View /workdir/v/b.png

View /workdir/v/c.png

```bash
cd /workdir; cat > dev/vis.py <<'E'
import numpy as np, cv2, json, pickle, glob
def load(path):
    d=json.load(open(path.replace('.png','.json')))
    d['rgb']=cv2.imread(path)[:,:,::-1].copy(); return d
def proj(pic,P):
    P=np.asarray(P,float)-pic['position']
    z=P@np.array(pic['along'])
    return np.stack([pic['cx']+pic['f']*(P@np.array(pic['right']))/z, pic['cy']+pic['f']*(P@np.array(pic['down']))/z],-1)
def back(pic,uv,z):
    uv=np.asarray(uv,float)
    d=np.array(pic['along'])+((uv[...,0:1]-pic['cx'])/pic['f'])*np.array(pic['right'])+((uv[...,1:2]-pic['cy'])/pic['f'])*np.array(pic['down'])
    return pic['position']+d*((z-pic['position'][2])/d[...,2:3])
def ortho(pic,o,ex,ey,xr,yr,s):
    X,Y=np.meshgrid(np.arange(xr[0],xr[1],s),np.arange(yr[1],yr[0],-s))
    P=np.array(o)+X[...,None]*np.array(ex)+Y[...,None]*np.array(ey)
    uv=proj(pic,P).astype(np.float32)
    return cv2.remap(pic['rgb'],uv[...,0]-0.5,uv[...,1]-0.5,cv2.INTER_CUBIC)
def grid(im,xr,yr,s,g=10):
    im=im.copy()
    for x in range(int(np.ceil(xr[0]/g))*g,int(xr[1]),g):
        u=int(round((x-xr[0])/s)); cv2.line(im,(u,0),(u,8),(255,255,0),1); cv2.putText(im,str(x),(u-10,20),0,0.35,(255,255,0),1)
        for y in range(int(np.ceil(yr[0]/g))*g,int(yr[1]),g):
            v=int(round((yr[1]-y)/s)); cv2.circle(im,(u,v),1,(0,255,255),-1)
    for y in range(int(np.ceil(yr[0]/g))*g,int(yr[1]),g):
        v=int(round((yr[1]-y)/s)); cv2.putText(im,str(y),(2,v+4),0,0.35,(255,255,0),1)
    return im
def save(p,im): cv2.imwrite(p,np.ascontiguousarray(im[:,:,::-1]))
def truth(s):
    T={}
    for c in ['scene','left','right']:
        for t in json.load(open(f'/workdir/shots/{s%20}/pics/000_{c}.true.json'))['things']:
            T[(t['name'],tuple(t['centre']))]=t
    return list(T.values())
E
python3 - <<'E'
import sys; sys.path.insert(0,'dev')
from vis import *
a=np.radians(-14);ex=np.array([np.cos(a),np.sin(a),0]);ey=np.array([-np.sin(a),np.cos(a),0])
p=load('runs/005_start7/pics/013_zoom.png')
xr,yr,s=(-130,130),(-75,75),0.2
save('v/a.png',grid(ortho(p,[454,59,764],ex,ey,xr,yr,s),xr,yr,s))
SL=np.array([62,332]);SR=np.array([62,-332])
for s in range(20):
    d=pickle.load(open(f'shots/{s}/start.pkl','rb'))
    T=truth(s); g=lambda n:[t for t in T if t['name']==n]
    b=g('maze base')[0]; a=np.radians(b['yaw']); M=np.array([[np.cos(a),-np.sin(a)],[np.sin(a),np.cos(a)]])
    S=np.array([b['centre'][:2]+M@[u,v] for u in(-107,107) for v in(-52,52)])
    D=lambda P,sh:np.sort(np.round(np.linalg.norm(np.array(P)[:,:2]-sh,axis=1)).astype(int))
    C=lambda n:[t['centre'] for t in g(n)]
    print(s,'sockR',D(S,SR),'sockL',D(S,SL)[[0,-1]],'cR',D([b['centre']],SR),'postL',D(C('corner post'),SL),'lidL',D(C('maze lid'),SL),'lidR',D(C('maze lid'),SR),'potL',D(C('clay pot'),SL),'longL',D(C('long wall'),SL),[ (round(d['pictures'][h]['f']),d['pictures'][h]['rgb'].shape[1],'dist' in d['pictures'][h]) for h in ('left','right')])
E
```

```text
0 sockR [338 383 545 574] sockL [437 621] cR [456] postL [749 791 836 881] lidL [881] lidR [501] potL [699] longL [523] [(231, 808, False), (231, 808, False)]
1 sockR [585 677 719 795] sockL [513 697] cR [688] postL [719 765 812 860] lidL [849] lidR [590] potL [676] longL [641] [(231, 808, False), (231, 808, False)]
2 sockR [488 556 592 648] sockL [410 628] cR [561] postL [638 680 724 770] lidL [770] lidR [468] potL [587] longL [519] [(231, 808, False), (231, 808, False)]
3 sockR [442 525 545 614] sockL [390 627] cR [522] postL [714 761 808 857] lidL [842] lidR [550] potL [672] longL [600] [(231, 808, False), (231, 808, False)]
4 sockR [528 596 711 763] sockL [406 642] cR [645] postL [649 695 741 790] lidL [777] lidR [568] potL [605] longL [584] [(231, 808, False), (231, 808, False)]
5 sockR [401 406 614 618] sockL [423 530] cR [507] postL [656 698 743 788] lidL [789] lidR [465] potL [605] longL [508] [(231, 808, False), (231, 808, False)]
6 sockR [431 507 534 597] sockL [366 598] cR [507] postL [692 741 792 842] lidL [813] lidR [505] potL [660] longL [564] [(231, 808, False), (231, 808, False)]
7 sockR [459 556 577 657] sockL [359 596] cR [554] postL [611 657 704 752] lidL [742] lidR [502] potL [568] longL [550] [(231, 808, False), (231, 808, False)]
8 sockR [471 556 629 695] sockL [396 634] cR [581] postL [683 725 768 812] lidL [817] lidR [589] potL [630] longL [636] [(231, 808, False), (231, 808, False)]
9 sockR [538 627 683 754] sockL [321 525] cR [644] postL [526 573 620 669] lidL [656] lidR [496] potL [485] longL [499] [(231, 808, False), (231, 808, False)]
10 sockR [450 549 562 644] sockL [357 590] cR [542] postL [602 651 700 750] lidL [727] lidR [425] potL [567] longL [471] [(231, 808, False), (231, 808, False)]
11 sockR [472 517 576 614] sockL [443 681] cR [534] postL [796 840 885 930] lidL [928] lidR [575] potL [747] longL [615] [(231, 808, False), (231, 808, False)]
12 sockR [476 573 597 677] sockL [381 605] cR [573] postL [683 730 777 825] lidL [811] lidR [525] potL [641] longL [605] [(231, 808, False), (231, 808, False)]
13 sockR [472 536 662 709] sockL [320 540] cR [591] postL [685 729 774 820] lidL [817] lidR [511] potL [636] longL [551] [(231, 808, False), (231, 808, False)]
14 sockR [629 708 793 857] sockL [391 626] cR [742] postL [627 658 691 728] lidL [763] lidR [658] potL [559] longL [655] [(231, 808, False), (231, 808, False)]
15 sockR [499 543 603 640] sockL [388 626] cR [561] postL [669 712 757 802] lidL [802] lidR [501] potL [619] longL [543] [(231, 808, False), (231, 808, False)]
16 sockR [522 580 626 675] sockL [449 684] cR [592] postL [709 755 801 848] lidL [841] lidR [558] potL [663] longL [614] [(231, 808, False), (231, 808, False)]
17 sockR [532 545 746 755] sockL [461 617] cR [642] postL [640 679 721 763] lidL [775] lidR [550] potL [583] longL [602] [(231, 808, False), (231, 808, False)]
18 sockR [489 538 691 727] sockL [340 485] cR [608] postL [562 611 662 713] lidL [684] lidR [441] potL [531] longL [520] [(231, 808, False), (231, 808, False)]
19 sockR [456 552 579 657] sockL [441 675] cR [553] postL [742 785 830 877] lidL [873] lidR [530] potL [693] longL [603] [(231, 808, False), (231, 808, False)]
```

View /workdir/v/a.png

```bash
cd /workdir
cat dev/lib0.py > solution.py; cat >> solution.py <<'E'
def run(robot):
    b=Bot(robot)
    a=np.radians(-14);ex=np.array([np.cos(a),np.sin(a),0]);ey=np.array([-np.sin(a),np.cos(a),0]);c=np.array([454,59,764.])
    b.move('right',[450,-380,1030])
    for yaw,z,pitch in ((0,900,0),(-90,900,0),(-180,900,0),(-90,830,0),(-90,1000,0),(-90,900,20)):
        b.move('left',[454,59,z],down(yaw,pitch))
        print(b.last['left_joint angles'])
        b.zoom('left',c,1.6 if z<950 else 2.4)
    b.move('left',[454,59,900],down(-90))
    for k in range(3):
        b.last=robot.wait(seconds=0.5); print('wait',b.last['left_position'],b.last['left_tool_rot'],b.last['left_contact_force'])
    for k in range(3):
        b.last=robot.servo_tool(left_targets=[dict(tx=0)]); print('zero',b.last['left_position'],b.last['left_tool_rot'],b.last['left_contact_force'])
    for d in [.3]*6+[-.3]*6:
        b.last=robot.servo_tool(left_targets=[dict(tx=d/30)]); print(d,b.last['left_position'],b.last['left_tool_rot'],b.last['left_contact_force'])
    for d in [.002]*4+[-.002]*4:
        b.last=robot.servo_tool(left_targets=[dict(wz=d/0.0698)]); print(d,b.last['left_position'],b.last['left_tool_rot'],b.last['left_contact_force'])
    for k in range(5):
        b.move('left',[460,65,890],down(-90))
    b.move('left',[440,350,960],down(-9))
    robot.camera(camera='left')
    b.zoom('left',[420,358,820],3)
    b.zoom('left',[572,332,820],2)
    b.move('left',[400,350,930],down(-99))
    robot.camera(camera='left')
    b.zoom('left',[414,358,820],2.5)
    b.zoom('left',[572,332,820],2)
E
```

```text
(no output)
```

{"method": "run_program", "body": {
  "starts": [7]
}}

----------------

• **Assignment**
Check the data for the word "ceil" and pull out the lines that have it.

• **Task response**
    for x in range(int(np.ceil(xr[0]/g))*g,int(xr[1]),g):
        for y in range(int(np.ceil(yr[0]/g))*g,int(yr[1]),g):
    for y in range(int(np.ceil(yr[0]/g))*g,int(yr[1]),g):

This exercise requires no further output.